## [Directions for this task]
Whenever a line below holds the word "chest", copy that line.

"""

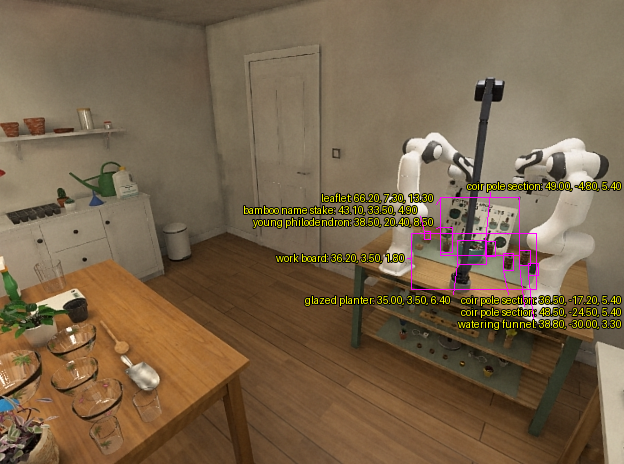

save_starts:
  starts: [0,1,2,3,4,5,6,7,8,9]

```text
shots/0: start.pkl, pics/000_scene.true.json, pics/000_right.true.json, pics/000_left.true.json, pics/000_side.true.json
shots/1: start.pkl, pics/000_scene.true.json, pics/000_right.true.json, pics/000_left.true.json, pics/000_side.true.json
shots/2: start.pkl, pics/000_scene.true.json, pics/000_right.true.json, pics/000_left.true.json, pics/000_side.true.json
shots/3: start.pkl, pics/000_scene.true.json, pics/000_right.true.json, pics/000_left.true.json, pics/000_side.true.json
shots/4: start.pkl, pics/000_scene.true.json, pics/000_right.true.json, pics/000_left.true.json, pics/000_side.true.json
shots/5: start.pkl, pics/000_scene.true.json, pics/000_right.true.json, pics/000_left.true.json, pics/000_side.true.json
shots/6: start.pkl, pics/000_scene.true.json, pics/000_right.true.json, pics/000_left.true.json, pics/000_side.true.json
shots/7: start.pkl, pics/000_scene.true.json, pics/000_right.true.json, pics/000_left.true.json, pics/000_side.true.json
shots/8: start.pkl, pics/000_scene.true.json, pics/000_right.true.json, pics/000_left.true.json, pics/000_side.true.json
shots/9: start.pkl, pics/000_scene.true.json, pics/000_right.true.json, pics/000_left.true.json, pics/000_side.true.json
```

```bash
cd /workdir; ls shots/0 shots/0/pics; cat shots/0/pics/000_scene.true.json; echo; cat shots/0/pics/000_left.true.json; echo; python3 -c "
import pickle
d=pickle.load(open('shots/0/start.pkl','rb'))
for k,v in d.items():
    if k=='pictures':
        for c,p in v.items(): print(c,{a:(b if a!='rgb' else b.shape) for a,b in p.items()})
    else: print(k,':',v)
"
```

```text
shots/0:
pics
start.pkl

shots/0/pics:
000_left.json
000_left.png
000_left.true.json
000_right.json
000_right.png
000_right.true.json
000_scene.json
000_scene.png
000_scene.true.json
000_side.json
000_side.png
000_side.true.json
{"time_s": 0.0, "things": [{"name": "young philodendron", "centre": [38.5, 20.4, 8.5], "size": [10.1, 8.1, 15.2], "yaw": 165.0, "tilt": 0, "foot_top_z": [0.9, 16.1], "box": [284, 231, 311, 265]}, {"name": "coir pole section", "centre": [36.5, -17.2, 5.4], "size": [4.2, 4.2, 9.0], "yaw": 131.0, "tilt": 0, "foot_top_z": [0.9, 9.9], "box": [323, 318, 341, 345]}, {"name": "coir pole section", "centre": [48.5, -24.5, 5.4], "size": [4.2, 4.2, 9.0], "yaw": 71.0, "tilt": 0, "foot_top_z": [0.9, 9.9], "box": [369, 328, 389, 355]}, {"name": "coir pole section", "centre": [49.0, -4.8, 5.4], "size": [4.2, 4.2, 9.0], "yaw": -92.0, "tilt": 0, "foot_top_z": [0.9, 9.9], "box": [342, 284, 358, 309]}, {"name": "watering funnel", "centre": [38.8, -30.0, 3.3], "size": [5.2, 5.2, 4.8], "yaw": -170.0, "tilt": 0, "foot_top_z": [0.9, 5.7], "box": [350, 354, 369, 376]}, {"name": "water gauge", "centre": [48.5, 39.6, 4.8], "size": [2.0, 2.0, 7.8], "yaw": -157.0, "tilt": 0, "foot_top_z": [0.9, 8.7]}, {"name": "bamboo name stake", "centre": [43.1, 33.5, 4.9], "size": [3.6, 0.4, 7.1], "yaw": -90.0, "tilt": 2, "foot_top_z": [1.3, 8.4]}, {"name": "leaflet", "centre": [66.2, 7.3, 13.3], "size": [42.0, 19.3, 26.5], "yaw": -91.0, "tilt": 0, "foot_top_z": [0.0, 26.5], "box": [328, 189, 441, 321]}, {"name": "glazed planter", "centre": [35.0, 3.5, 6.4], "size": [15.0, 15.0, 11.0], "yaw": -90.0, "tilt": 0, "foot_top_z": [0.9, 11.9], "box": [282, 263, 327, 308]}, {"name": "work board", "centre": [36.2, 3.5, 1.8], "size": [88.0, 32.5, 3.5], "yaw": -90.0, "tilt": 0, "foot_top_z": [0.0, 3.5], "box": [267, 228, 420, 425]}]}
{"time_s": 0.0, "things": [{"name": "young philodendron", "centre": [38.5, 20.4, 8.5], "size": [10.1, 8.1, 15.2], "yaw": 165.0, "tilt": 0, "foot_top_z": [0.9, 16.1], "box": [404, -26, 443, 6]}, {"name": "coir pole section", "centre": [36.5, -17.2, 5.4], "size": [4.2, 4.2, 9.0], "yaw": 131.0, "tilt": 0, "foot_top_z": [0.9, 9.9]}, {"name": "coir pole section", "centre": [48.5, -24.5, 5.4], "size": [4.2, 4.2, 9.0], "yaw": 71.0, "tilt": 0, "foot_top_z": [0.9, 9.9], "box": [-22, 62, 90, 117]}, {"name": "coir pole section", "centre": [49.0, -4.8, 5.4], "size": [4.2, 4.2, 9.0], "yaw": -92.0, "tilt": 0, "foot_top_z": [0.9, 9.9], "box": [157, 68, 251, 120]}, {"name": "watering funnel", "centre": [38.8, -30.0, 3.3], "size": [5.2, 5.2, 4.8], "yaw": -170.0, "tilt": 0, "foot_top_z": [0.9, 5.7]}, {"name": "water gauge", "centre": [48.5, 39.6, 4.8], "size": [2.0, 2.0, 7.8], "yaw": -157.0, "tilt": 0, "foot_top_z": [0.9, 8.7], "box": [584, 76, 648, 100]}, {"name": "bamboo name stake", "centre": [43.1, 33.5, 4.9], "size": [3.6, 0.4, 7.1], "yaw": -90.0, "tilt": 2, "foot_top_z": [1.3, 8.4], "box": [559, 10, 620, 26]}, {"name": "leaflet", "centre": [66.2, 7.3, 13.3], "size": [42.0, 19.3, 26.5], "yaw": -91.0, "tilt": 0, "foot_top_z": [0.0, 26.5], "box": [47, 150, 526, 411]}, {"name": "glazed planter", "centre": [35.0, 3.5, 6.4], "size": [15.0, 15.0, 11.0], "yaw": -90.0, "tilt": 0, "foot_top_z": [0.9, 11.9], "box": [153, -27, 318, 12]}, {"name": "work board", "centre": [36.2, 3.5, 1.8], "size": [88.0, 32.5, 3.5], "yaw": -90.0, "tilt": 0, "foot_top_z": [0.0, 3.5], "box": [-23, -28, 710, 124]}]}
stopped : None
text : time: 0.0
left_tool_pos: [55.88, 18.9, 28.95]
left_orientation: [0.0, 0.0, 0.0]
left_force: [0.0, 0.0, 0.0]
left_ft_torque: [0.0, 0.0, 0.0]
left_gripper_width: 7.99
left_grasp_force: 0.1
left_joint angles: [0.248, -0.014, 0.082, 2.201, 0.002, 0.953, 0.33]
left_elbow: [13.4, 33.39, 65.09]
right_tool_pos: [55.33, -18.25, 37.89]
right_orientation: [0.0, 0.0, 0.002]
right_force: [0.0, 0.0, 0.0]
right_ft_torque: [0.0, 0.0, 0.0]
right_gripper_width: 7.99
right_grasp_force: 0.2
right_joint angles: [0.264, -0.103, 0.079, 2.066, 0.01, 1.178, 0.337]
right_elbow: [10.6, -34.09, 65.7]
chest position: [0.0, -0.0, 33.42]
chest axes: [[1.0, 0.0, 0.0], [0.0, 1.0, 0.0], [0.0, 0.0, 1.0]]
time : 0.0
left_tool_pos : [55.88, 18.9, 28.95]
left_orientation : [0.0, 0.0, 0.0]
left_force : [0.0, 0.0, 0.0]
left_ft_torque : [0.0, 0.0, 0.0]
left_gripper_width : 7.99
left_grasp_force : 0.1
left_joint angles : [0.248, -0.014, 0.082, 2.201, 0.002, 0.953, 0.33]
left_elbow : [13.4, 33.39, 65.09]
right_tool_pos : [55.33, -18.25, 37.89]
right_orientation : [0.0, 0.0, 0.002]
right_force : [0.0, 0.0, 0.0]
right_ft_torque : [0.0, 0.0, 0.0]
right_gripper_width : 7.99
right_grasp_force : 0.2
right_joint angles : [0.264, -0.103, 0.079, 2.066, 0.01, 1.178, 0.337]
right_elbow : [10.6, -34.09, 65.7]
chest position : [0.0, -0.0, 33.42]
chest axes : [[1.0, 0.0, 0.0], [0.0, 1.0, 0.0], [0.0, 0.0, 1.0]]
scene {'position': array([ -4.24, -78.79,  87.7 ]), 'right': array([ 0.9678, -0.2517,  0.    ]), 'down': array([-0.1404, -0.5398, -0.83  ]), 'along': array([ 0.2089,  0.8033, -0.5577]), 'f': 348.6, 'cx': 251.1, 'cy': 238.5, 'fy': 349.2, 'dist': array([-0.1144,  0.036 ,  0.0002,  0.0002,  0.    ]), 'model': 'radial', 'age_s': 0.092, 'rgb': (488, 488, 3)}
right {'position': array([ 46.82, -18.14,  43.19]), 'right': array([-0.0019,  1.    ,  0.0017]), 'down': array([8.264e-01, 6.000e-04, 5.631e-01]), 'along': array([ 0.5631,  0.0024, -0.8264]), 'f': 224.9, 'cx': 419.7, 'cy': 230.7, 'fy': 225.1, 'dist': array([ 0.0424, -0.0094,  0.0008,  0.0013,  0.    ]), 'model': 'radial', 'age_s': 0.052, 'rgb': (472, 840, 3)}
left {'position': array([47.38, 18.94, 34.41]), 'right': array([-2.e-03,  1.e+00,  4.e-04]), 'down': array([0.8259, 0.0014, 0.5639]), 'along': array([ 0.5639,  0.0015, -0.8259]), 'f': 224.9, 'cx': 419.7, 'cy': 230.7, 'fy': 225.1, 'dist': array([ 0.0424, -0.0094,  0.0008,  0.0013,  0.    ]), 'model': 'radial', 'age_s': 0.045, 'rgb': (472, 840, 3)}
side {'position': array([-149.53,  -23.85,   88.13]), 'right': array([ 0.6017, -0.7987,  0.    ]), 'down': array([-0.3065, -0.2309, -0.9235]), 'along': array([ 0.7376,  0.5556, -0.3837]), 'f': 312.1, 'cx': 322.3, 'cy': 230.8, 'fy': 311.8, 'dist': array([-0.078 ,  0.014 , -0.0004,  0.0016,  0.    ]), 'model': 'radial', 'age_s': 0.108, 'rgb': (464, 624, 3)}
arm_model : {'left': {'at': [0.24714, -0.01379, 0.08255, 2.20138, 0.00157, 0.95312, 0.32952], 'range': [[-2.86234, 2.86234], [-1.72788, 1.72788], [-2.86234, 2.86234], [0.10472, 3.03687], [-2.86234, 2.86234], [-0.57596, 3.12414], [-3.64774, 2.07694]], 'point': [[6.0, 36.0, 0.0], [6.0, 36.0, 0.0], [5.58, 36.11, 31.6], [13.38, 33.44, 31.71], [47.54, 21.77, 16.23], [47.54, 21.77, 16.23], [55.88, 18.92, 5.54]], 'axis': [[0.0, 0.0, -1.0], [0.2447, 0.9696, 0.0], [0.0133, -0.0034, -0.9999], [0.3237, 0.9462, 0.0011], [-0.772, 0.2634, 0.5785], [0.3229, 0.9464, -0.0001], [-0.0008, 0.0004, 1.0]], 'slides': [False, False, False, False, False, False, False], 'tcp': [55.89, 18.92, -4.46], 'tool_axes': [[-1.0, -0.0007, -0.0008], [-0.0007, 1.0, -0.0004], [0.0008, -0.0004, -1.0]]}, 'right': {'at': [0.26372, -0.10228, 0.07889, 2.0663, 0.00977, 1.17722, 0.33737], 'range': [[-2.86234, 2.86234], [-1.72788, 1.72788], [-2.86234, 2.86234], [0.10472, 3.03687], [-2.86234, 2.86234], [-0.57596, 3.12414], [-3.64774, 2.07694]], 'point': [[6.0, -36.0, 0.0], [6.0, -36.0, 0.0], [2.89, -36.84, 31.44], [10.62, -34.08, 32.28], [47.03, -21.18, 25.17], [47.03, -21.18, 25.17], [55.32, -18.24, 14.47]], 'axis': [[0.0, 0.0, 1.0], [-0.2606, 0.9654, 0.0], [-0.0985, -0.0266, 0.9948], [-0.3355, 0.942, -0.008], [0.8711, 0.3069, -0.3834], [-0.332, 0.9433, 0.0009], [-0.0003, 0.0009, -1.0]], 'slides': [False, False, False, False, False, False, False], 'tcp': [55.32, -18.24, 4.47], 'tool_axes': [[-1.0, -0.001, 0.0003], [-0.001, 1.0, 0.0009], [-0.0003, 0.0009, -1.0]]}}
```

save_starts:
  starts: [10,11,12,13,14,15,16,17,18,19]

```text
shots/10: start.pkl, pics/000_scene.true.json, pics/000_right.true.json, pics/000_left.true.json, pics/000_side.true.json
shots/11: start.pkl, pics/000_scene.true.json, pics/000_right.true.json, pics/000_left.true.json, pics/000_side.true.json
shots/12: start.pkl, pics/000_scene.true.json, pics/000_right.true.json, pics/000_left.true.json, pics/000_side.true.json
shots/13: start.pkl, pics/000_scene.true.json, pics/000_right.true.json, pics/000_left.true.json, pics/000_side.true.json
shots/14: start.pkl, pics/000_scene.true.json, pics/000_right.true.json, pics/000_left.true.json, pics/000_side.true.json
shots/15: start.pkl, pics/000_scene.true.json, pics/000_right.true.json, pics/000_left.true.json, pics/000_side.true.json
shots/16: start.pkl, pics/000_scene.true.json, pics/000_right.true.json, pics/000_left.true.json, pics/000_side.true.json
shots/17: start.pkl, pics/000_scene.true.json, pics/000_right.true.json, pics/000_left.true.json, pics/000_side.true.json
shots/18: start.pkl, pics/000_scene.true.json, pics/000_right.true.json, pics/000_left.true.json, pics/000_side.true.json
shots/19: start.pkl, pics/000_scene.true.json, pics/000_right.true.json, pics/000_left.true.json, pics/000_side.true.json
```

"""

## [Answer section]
chest position: [0.0, -0.0, 33.42]
chest axes: [[1.0, 0.0, 0.0], [0.0, 1.0, 0.0], [0.0, 0.0, 1.0]]
chest position : [0.0, -0.0, 33.42]
chest axes : [[1.0, 0.0, 0.0], [0.0, 1.0, 0.0], [0.0, 0.0, 1.0]]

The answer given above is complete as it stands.